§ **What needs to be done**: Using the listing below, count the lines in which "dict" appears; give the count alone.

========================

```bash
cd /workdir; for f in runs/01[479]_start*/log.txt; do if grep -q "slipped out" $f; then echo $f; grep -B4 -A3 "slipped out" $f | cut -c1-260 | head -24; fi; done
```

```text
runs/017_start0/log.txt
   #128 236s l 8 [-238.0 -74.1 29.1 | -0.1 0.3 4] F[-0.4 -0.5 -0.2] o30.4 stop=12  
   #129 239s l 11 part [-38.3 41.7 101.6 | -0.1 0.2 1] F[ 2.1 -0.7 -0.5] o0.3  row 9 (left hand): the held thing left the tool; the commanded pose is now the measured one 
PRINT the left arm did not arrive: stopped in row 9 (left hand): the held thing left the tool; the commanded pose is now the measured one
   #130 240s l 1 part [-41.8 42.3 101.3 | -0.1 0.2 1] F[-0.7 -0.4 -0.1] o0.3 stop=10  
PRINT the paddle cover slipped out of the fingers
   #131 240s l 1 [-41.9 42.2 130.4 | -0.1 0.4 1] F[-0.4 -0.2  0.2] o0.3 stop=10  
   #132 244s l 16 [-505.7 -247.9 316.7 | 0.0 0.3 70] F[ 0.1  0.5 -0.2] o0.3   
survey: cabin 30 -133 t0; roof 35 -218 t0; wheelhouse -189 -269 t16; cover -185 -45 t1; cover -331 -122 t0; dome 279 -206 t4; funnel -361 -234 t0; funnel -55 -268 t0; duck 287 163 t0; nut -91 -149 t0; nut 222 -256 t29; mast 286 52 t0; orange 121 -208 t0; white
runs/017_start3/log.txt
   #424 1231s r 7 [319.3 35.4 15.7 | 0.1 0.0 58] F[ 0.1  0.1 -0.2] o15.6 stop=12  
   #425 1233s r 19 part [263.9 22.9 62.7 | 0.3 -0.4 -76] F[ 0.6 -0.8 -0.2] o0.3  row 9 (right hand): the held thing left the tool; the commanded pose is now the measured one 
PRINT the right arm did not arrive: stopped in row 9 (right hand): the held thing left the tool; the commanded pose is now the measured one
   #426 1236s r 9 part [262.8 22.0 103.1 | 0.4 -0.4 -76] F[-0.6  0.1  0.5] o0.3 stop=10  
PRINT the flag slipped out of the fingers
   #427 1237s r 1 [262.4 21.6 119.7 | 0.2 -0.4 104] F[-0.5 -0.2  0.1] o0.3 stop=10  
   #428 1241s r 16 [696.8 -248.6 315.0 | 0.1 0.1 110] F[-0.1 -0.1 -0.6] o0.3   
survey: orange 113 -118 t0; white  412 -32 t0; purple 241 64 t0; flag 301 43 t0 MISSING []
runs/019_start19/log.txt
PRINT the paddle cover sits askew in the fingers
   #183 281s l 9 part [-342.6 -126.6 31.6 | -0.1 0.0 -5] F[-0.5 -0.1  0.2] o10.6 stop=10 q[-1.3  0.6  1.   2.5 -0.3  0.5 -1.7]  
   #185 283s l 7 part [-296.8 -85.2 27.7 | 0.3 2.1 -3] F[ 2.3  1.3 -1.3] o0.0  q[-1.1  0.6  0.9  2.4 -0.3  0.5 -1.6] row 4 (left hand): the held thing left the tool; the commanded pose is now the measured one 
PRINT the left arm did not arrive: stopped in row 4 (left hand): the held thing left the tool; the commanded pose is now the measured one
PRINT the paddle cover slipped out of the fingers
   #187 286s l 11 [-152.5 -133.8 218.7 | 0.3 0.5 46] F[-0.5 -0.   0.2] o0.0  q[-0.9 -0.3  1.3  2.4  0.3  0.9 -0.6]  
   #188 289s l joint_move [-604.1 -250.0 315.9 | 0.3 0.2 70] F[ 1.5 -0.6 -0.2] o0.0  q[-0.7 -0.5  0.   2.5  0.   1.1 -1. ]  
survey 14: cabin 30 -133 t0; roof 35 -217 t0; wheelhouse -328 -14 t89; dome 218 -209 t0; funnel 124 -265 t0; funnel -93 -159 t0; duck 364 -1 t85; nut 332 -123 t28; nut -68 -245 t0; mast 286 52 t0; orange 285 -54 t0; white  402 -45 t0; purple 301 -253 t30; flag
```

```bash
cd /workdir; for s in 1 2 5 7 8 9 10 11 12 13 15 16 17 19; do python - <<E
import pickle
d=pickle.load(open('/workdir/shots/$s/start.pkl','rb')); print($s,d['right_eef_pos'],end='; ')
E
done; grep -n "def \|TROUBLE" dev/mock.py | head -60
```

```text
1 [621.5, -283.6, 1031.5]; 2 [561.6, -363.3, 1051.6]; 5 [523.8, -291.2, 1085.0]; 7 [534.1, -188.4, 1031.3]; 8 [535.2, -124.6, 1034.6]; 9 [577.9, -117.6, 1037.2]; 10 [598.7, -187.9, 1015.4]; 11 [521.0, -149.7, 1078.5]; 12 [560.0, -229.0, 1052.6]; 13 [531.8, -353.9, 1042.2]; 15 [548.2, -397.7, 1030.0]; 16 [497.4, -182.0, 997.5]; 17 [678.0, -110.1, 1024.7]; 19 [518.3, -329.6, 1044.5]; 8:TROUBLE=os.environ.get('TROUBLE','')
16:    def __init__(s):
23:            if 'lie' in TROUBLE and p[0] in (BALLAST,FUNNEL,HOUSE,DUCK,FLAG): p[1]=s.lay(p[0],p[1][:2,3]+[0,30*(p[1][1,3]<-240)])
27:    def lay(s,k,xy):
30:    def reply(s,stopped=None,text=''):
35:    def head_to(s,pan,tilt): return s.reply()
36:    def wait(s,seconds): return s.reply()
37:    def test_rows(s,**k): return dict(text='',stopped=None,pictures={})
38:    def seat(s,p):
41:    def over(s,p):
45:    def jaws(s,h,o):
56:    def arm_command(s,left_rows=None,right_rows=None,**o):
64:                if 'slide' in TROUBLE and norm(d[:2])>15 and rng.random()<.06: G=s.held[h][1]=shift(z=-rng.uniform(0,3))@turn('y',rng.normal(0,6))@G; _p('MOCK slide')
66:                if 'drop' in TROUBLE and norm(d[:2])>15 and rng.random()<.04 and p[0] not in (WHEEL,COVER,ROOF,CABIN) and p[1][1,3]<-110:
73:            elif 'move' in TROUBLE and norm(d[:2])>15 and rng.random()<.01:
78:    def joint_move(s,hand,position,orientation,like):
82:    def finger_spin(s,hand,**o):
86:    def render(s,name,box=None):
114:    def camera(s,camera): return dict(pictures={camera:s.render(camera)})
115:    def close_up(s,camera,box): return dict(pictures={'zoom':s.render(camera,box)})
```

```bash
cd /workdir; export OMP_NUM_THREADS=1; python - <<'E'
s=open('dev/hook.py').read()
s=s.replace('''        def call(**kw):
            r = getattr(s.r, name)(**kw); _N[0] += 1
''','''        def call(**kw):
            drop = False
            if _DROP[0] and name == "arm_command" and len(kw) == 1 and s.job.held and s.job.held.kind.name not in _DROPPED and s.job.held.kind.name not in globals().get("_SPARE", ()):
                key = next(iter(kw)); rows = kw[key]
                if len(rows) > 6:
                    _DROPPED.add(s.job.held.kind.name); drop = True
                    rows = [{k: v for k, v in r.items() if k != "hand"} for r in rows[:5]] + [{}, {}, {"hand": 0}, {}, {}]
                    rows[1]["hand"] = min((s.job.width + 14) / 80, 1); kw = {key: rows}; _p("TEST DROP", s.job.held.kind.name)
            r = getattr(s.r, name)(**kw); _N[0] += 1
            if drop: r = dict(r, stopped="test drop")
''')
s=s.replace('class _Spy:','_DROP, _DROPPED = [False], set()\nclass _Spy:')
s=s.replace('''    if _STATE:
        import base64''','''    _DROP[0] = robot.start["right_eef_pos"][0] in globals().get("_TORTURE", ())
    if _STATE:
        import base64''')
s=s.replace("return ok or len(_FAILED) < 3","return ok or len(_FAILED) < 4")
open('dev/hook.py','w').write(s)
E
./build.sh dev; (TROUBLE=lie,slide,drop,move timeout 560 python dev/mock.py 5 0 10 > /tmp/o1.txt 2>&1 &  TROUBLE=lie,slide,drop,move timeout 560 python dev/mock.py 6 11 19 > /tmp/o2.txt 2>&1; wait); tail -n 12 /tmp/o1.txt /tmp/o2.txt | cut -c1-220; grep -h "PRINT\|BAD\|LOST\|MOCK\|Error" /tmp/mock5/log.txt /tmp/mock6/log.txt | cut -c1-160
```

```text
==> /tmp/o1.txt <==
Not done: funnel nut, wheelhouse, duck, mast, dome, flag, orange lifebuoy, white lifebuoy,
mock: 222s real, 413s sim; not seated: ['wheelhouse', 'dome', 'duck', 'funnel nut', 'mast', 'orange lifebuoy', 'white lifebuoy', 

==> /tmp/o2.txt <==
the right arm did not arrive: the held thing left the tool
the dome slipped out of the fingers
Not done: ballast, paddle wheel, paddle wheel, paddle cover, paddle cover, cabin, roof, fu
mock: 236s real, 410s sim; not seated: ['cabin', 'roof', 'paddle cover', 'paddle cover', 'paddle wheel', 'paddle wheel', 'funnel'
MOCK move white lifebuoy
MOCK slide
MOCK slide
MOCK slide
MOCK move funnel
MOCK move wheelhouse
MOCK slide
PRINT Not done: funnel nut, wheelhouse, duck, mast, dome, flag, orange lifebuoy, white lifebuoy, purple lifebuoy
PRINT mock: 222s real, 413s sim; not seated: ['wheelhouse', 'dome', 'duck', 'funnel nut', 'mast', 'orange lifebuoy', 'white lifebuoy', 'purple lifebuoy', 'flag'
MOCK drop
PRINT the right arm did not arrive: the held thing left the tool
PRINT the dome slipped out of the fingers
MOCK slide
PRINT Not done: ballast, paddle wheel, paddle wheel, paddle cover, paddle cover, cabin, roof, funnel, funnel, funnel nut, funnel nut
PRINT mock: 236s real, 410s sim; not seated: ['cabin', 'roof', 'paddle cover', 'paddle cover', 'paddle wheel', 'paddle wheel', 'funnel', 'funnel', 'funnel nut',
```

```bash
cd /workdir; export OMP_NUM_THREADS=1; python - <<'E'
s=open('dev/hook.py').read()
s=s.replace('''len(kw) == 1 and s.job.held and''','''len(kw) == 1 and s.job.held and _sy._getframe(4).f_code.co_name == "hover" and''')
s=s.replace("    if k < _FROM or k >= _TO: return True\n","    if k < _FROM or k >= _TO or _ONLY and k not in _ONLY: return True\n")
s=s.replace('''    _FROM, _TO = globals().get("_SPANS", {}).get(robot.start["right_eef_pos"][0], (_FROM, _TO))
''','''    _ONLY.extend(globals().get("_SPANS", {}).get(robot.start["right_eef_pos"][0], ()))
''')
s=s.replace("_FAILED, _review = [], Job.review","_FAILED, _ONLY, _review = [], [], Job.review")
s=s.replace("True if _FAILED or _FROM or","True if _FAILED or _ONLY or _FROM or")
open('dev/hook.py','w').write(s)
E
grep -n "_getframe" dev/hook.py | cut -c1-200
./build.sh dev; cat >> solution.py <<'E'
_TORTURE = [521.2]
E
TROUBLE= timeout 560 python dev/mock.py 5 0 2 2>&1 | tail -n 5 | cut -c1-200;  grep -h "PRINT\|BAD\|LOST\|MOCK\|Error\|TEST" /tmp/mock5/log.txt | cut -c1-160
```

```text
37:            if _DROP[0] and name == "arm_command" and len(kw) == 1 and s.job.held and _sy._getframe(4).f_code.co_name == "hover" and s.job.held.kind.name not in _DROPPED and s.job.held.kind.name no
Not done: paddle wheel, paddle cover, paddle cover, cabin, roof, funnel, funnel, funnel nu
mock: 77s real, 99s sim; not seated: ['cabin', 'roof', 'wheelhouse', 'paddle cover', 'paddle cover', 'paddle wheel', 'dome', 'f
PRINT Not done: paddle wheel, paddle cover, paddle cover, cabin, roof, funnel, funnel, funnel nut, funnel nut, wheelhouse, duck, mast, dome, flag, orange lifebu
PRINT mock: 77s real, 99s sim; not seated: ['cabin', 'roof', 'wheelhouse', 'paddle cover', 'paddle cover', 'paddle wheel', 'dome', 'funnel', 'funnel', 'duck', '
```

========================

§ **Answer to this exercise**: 4